Trump got the honor guard, the state banquet, and a tour of the exclusive Communist Party compound. Xi got a White House invitation and the image of a US president flying thousands of miles to court him. Symbolism matters in diplomacy. China understands that better than almost anyone.
Taiwan: The Line That Held
One area where Trump deserves credit: he didn't sell out Taiwan.
On the first day, China's Foreign Ministry published a readout quoting Xi warning Trump to "exercise extra caution" on Taiwan. According to the Atlantic Council's Matthew Kroenig, Trump held firm on "strategic ambiguity" — telling reporters he's the only one who knows whether the US would come to Taiwan's aid in an attack.
That's the correct approach. You don't tip your hand to Beijing. Trump didn't weaken US declaratory language on Taiwan's status. That matters more than much of the coverage is acknowledging.

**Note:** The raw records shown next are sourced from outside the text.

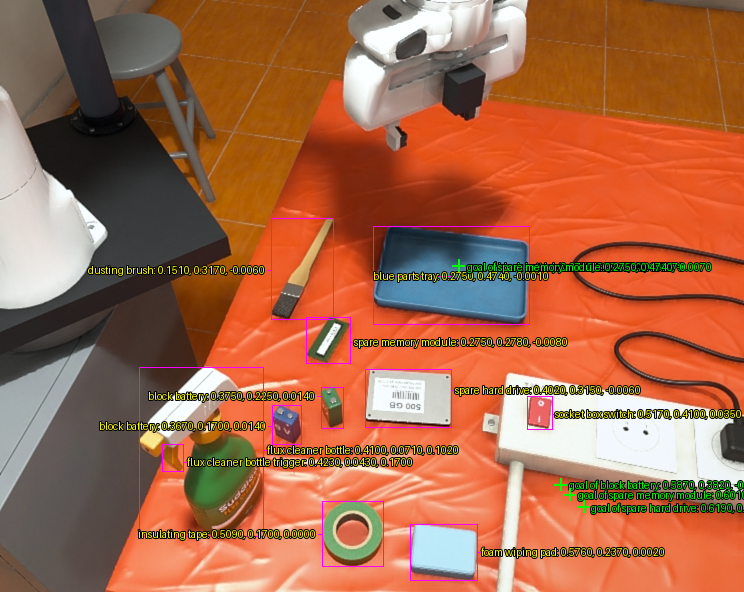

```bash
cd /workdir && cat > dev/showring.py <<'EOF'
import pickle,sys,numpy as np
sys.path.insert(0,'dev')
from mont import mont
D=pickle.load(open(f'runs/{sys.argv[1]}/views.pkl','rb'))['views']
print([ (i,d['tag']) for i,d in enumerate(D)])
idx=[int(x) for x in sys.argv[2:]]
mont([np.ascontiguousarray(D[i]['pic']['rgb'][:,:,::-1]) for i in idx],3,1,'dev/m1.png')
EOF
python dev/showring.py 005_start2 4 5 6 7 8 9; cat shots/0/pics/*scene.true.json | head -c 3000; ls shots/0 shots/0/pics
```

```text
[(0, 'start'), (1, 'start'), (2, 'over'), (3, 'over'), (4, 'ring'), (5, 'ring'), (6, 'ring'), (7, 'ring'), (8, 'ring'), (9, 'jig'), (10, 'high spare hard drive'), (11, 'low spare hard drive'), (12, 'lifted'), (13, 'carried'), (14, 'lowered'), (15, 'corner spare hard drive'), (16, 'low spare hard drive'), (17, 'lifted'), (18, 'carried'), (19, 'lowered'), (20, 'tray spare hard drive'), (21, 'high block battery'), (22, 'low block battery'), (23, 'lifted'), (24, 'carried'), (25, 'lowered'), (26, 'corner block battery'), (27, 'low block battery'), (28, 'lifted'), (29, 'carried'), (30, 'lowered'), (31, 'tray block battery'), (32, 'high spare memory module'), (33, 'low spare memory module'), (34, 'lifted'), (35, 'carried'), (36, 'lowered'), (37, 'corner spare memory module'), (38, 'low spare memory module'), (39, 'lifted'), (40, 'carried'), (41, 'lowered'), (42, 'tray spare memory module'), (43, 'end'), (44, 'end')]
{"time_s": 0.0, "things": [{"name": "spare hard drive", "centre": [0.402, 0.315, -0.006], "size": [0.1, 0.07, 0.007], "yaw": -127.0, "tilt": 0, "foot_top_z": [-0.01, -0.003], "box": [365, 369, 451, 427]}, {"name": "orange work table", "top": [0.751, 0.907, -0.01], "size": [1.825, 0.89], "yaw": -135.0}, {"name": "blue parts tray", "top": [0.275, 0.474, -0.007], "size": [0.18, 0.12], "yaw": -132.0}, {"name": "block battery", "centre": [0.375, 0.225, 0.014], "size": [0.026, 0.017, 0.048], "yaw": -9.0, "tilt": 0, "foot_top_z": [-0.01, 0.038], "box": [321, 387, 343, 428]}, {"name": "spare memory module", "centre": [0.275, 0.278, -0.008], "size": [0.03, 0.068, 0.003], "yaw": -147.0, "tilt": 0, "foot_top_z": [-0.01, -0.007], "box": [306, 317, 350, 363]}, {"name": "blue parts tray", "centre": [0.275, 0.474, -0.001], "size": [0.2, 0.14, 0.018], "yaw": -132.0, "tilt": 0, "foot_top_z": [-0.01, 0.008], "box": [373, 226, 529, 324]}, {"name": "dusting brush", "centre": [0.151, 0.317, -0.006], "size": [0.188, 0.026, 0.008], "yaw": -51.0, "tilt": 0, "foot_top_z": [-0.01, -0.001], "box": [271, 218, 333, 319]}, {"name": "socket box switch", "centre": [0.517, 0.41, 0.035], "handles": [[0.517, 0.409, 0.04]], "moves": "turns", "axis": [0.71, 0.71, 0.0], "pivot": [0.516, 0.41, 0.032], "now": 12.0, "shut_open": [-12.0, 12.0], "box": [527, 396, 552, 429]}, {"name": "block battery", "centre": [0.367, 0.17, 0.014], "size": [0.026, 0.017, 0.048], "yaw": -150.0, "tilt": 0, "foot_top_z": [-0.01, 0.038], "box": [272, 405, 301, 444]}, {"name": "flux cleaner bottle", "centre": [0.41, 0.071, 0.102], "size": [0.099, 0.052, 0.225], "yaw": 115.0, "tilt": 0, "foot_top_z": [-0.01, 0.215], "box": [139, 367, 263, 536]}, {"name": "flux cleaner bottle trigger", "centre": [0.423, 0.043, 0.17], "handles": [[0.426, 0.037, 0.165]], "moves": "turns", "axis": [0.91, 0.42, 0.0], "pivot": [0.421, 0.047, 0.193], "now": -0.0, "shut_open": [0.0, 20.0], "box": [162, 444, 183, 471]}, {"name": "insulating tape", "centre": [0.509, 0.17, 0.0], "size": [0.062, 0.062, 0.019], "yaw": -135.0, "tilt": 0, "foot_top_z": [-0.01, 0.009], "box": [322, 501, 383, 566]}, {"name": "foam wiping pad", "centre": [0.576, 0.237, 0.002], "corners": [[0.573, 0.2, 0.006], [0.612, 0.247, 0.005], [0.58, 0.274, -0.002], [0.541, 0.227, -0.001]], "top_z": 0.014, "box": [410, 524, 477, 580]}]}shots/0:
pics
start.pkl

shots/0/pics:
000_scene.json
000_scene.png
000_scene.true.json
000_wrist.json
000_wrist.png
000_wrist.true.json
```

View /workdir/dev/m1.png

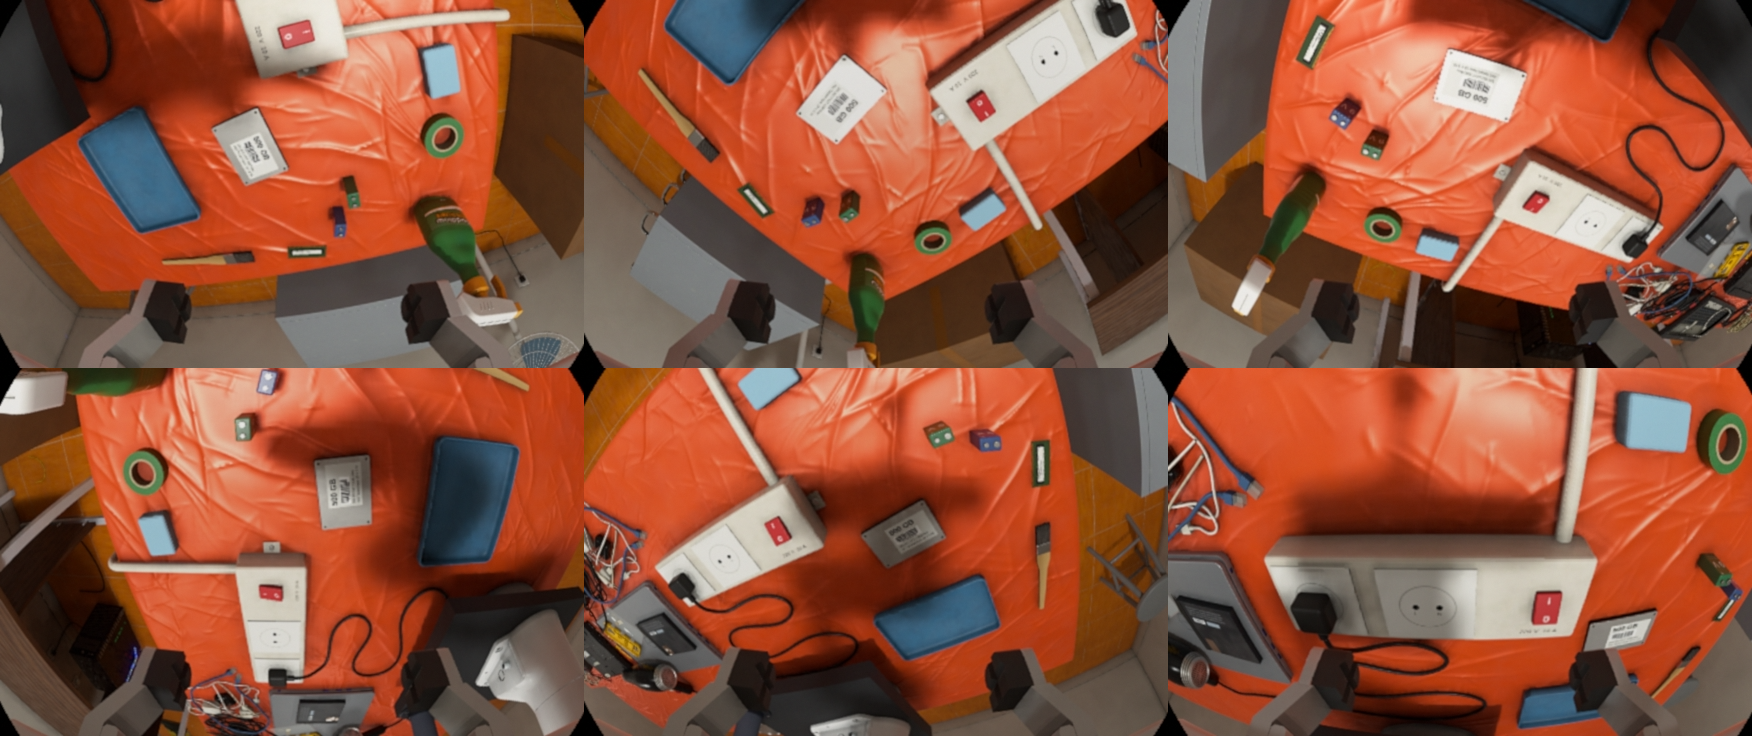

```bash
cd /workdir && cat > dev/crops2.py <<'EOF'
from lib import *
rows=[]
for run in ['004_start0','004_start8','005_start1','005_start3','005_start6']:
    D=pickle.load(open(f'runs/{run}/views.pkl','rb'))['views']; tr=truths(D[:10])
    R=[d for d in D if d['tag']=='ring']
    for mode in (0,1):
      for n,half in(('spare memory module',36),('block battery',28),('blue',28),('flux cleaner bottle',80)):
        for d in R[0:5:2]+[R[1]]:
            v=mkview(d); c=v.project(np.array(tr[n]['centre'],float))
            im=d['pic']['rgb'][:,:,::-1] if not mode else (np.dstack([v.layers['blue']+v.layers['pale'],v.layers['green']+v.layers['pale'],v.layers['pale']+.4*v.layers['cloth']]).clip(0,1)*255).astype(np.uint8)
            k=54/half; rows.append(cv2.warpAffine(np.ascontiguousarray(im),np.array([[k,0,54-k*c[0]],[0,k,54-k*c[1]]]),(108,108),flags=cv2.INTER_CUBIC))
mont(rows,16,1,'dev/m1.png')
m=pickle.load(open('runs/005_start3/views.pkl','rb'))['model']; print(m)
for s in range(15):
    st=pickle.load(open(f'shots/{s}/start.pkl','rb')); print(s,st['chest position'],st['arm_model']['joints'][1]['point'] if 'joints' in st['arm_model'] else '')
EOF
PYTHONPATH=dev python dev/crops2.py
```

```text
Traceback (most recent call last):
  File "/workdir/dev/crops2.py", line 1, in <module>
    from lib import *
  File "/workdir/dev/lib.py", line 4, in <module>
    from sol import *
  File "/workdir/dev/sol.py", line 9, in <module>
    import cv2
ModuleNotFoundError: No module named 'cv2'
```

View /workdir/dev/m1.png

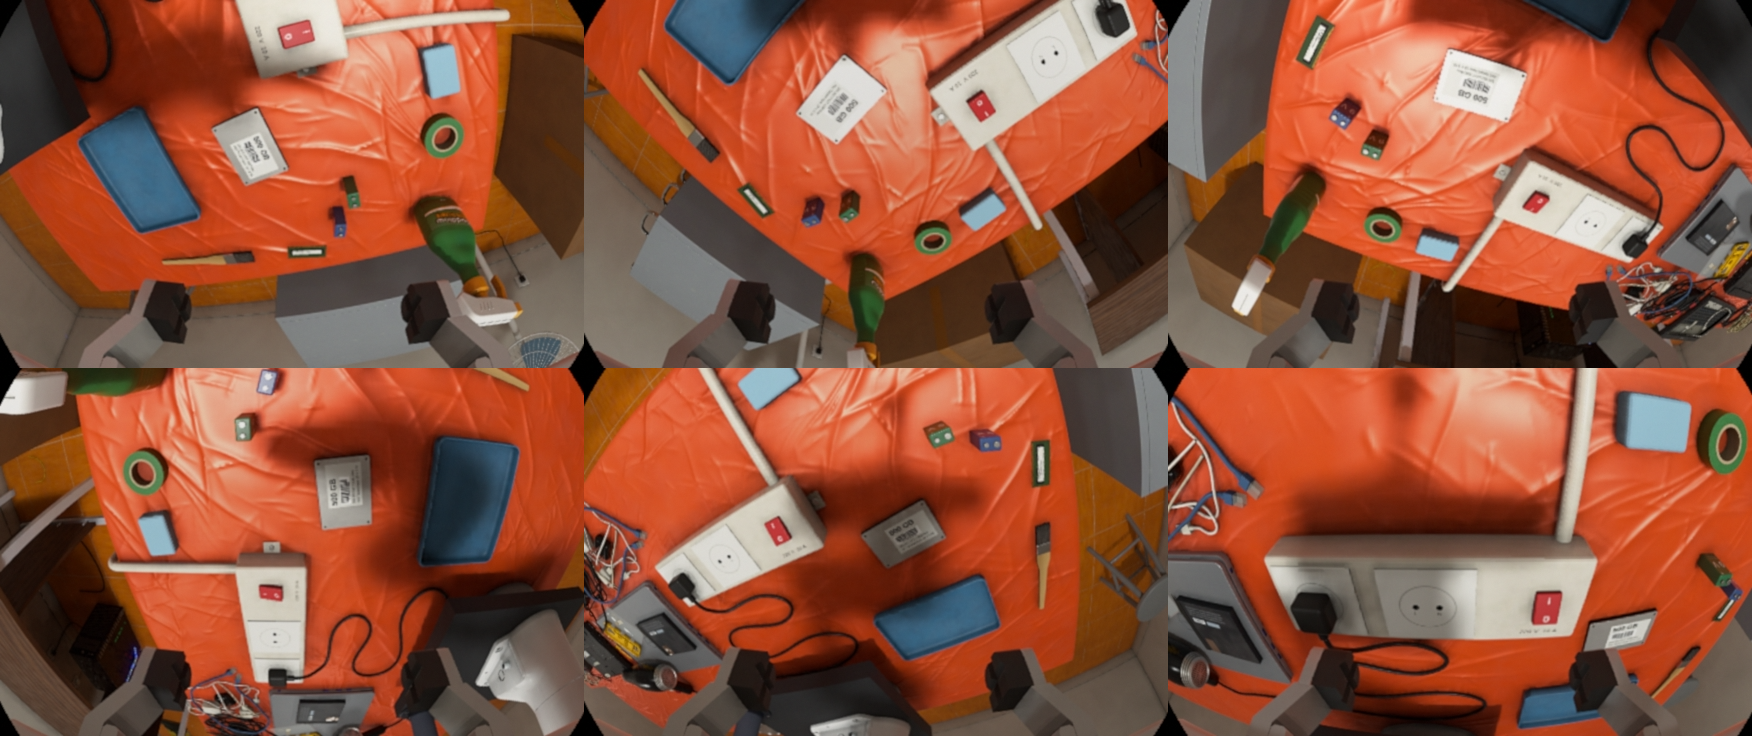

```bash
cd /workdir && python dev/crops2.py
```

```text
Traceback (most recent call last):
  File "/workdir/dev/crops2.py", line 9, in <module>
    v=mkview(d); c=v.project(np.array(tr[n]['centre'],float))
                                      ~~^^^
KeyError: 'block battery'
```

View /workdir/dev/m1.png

What This Means for Regular Americans
The tariff truce expires in November. If it lapses without a deal, prices on imported goods go back up. American manufacturers still face Chinese market barriers. The trade deficit hasn't been structurally addressed.
The Boeing deal benefits aerospace workers. The rest of the "deals" need to be verified, written down, and explained to Congress before anyone starts celebrating.
Warm words between Trump and Xi are not a trade policy. A state banquet is not a tariff agreement. A handshake is not a binding commitment from a government that has spent decades making commitments it doesn't keep.
Watch what Beijing does in November. That's the real scorecard.